Troisdorf Die Faustkeil-Fabrik der Neandertaler

Bei Bonn betrieben Neandertaler einen Steinbruch. Archäologen haben die Stätte freigelegt: Sie offenbart ein strukturiertes Arbeitskonzept.

DPA

Wissenschaftler haben in Troisdorf bei Bonn eine Steinwerkstatt der Neandertaler ausgegraben. Nach Darstellung der Forscher vom Mittwoch wird deutlich, wie Neandertaler Quader aus dem Gestein schlugen.

"Das war kein einfaches Zerschlagen des Gesteins, vielmehr gab es da bestimmte Abbaukonzepte.
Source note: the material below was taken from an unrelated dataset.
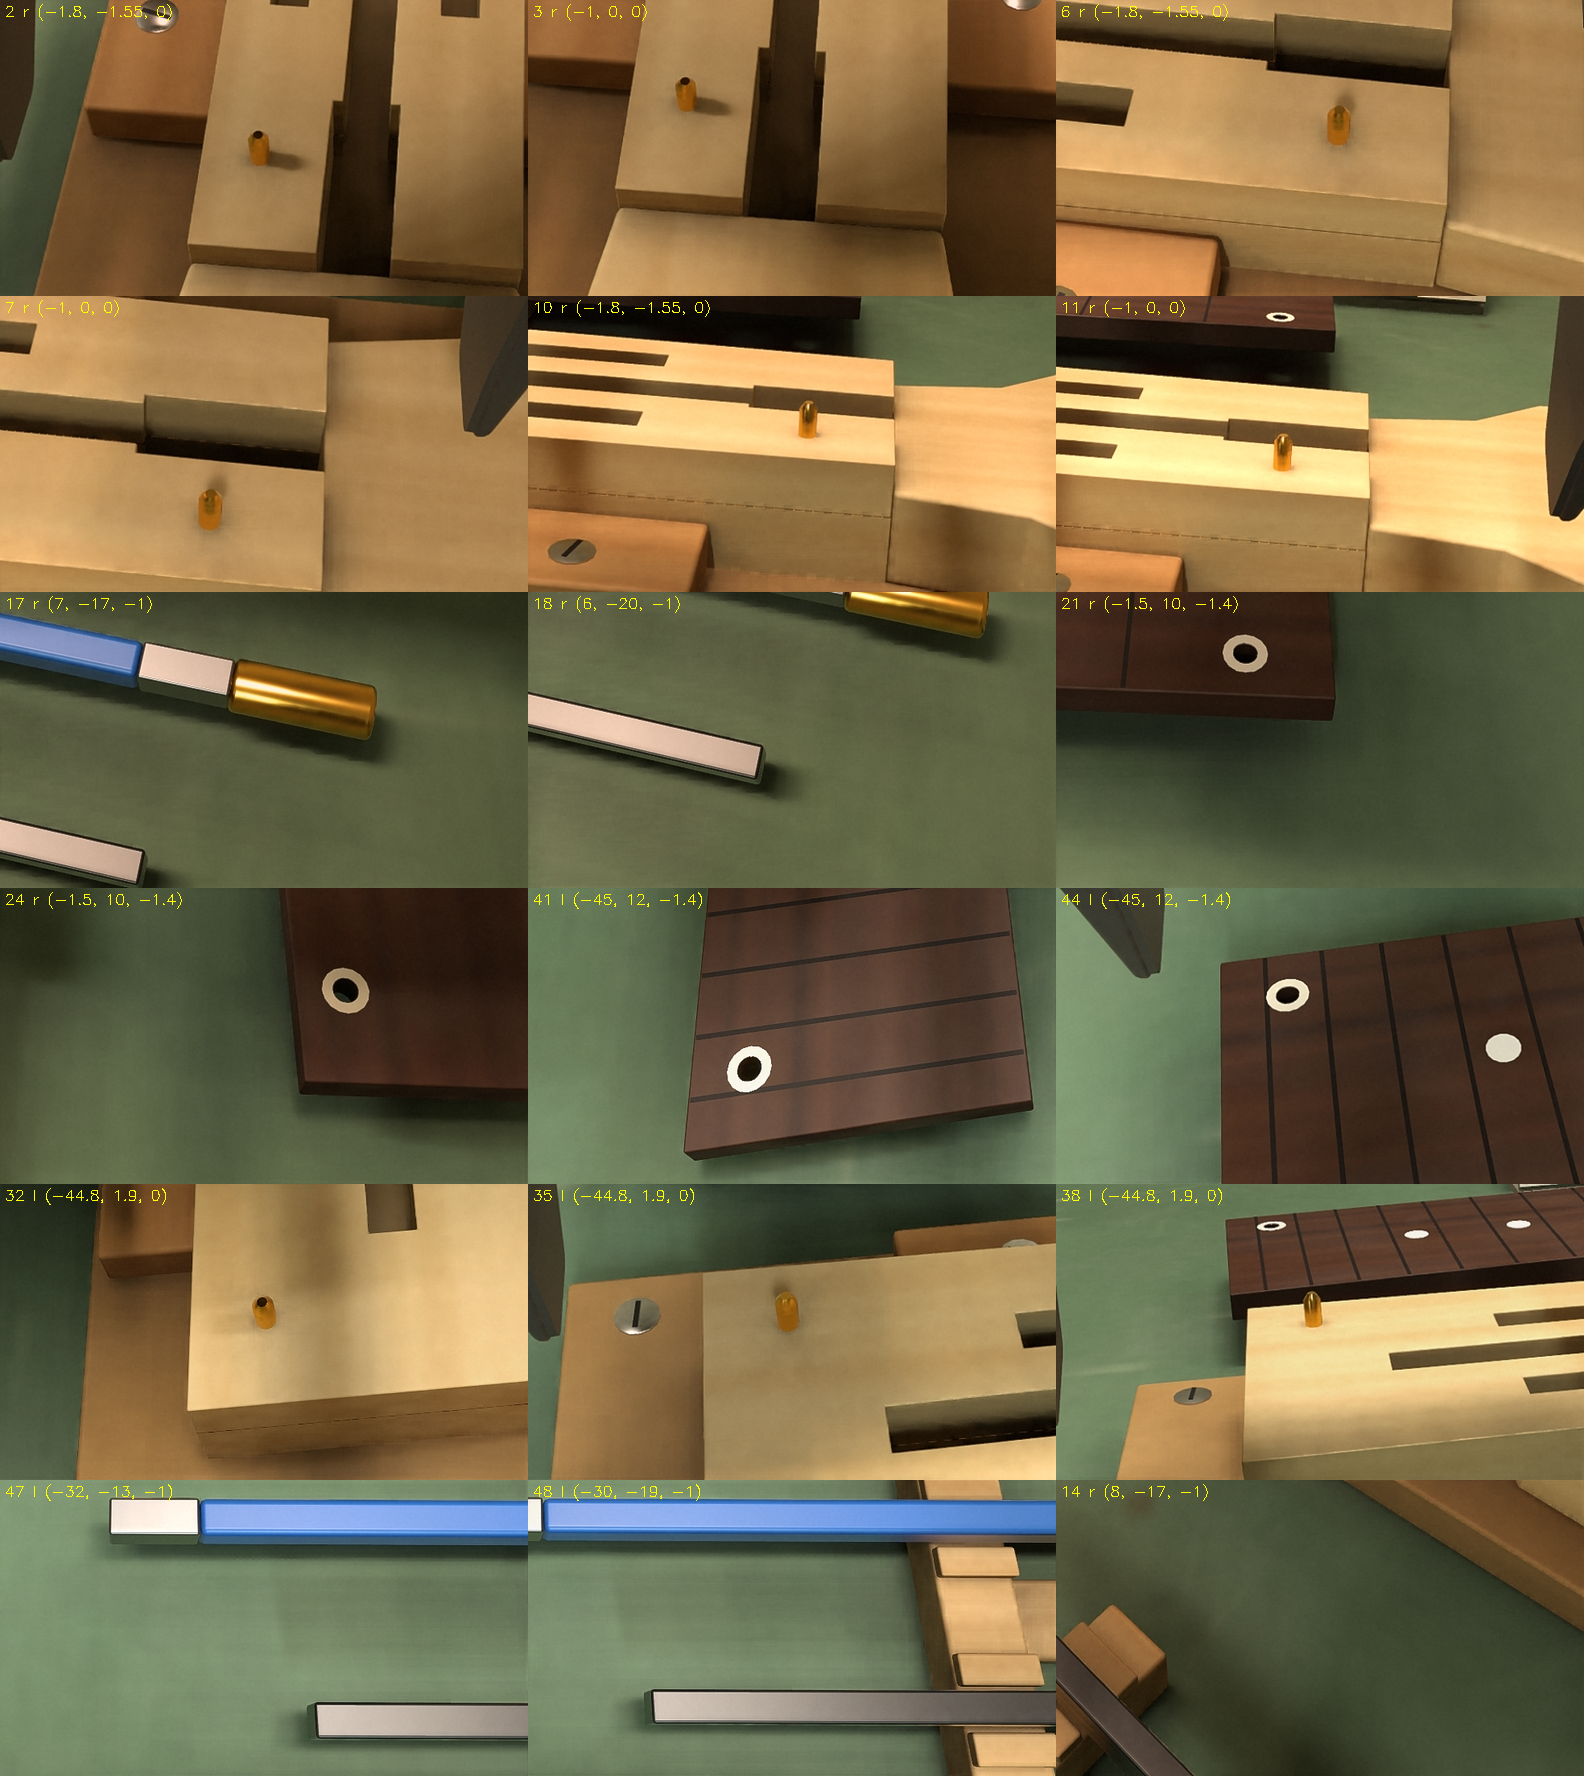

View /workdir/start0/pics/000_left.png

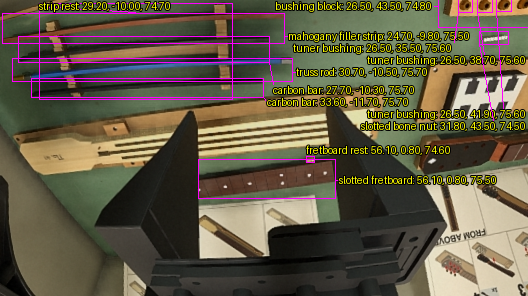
Das ist schon ein sehr strukturiertes Arbeiten, das der Neandertaler da betrieben hat", sagte Grabungsleiter Erich Claßen. Aus den Steinen hätten Neandertaler dann vermutlich in ihren Siedlungen Werkzeuge wie Faustkeile hergestellt.

Die Fundstelle ist schon seit 1912 bekannt, wurde aber nie genauer untersucht. "Wir haben in Spanien drei solcher Fundstellen, in Frankreich eine, und dann haben wir noch in Hessen drei solcher Fundstellen", sagte der zweite Grabungsleiter Andreas Pastoors vom Neandertal Museum in Mettmann.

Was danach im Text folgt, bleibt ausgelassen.